Dumbbell shoulder shrug is an exercise that focuses on the shoulders, specifically the upper trapezius. The lifter holds dumbbells at their sides and raises their shoulders as much as possible, while keeping the torso rigid and the elbows in a relaxed position. Common mistakes include not going through the full range of motion in the shoulders, and bending the elbows and using the arms when lifting (see Figure 5).

Our geometric algorithm for shoulder shrug measures the range of motion of the shoulders (normalized by torso length), as well as the angle between the upper arm and forearm. If the range of shoulder movement is too low, we flag as the mistake of not going through the full range of motion. If the angle between upper arm and forearm is too small, this means the user is bending too much at the elbow.

For our ML algorithm, we split our 32-video shoulder shrug dataset into 19 training examples and 13 test examples. The DTW classifier achieves an F1 score of 0.85.

Pose trainer will output the following feedback to users for shoulder shrug:

‘Your shoulders do not go through enough motion. Squeeze and raise your shoulders more through the exercise.’

‘Your arms are bending when lifting. Keep your arms straight and still, and focus on moving only the shoulders.’

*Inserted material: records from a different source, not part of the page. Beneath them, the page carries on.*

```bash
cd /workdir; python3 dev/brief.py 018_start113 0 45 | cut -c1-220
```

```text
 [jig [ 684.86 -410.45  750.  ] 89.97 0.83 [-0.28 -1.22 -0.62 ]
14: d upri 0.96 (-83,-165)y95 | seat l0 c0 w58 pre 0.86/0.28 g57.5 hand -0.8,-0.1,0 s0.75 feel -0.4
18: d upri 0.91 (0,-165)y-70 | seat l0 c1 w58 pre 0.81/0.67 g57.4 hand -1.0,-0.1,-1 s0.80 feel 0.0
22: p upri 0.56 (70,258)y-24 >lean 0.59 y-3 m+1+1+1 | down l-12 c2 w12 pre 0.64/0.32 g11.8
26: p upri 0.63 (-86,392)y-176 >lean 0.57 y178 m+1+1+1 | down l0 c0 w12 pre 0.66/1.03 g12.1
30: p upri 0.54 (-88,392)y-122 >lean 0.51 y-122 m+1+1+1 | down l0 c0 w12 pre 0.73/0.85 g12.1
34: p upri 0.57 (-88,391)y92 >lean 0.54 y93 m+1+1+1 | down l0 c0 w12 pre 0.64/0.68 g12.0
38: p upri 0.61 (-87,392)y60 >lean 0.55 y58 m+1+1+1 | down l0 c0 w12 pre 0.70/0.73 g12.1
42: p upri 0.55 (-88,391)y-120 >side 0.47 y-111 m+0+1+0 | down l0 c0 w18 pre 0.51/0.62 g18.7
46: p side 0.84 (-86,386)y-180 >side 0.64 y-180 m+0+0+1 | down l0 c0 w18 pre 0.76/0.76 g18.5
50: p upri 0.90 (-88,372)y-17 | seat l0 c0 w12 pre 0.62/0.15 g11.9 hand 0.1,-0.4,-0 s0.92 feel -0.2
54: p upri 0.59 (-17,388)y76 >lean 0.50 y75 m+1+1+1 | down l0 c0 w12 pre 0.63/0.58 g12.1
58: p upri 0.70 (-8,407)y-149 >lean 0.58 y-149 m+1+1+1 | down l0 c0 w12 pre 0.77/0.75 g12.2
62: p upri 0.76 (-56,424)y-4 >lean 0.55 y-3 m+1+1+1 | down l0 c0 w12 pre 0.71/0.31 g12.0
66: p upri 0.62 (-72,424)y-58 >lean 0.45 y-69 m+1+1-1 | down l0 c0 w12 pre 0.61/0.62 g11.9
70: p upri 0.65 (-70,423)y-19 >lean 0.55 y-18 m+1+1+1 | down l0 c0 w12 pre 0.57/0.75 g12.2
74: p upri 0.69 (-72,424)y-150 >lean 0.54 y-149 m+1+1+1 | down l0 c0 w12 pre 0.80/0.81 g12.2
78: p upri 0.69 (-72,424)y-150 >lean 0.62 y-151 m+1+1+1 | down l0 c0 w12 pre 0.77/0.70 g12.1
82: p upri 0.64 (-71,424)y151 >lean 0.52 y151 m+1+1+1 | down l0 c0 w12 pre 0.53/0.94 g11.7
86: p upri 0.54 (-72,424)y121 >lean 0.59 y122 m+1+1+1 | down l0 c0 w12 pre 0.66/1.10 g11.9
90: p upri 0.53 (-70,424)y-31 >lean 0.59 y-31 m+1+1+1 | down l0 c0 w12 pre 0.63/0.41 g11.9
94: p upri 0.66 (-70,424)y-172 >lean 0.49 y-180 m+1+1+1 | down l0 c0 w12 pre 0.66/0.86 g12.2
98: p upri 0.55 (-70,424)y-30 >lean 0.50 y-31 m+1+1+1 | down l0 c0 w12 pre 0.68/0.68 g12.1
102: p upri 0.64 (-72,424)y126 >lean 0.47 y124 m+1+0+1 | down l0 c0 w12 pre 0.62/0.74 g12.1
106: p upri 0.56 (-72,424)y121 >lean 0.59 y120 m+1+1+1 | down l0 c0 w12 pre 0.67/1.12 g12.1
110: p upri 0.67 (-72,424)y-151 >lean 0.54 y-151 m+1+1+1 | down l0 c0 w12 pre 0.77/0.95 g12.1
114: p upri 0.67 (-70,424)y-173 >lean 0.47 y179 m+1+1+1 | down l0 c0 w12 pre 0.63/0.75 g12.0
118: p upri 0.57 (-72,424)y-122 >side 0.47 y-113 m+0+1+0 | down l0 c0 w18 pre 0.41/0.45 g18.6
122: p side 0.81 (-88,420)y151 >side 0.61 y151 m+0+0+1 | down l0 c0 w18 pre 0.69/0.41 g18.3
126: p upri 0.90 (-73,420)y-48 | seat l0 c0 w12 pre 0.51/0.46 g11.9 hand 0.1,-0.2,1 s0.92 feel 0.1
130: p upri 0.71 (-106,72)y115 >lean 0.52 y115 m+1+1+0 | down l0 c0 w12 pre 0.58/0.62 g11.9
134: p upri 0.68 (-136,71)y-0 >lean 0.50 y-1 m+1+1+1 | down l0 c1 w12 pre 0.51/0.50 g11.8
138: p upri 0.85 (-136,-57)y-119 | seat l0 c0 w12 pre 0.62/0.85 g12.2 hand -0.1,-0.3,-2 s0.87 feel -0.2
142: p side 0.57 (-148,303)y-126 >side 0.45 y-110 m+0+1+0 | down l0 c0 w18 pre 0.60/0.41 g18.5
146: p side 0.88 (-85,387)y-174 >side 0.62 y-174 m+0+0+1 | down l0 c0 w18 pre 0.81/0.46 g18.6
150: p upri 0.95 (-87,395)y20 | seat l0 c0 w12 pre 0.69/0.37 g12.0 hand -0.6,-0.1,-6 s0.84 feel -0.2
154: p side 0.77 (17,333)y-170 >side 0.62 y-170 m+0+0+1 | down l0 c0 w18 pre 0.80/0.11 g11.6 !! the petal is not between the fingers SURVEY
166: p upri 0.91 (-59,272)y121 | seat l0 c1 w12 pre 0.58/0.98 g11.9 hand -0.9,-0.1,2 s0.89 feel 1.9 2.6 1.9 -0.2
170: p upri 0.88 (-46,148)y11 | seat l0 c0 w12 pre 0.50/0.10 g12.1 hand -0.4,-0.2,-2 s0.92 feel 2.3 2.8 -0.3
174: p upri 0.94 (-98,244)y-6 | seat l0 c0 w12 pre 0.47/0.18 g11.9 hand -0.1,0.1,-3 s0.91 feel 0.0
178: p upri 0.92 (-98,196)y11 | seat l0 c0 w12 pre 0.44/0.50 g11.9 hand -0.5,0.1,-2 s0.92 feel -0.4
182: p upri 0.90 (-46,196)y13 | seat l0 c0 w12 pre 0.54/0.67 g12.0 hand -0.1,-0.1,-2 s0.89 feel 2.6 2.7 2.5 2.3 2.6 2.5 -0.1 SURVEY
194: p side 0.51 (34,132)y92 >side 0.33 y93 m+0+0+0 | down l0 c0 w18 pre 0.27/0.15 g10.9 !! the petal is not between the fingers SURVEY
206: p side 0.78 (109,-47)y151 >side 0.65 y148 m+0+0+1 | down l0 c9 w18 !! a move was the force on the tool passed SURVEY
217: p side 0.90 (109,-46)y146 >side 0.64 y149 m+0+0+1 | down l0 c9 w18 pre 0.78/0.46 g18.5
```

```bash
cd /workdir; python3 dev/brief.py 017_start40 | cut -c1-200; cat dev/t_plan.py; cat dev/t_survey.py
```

Dumbbell shoulder press, or overhead press, is a weight training exercise where dumbbells are pressed straight upwards. The exercise works many muscle groups in the shoulders, chest, and upper back. Many mistakes can be made in this exercise: the lifter could raise the weights too far forward or back, move the torso too much when lifting, or not lift the weights high enough (see Figure 6).

Our geometric algorithm for shoulder press measures the range of motion of the back using the neck and hip keypoints, the range of motion of the arm using the elbow and neck keypoints, and the maximum angle achieved between the upper arm and forearm vectors. If the range of motion for the back is too large, we warn the user to keep their back straight. If the location of the elbow is behind their neck, we warn the user to not roll their shoulders during the lift. If the angle between the upper arm and forearm is too small, we warn the user to lift the weight up all the way.

For our ML algorithm, we split our 36-video front raise dataset into 21 training examples and 15 test examples. The DTW classifier achieves an F1 score of 0.73.

Pose trainer will output the following feedback to users for shoulder shrug:

‘Your back shows significant movement while pressing. Try keeping your back straight and still when you lift the weight.’

‘You are rolling your shoulders when you lift the weights. Try to steady your shoulders and keep them parallel.’

‘You are not lifting the weight all the way up. Extend your arms through the full range of motion. Lower the weight if necessary.’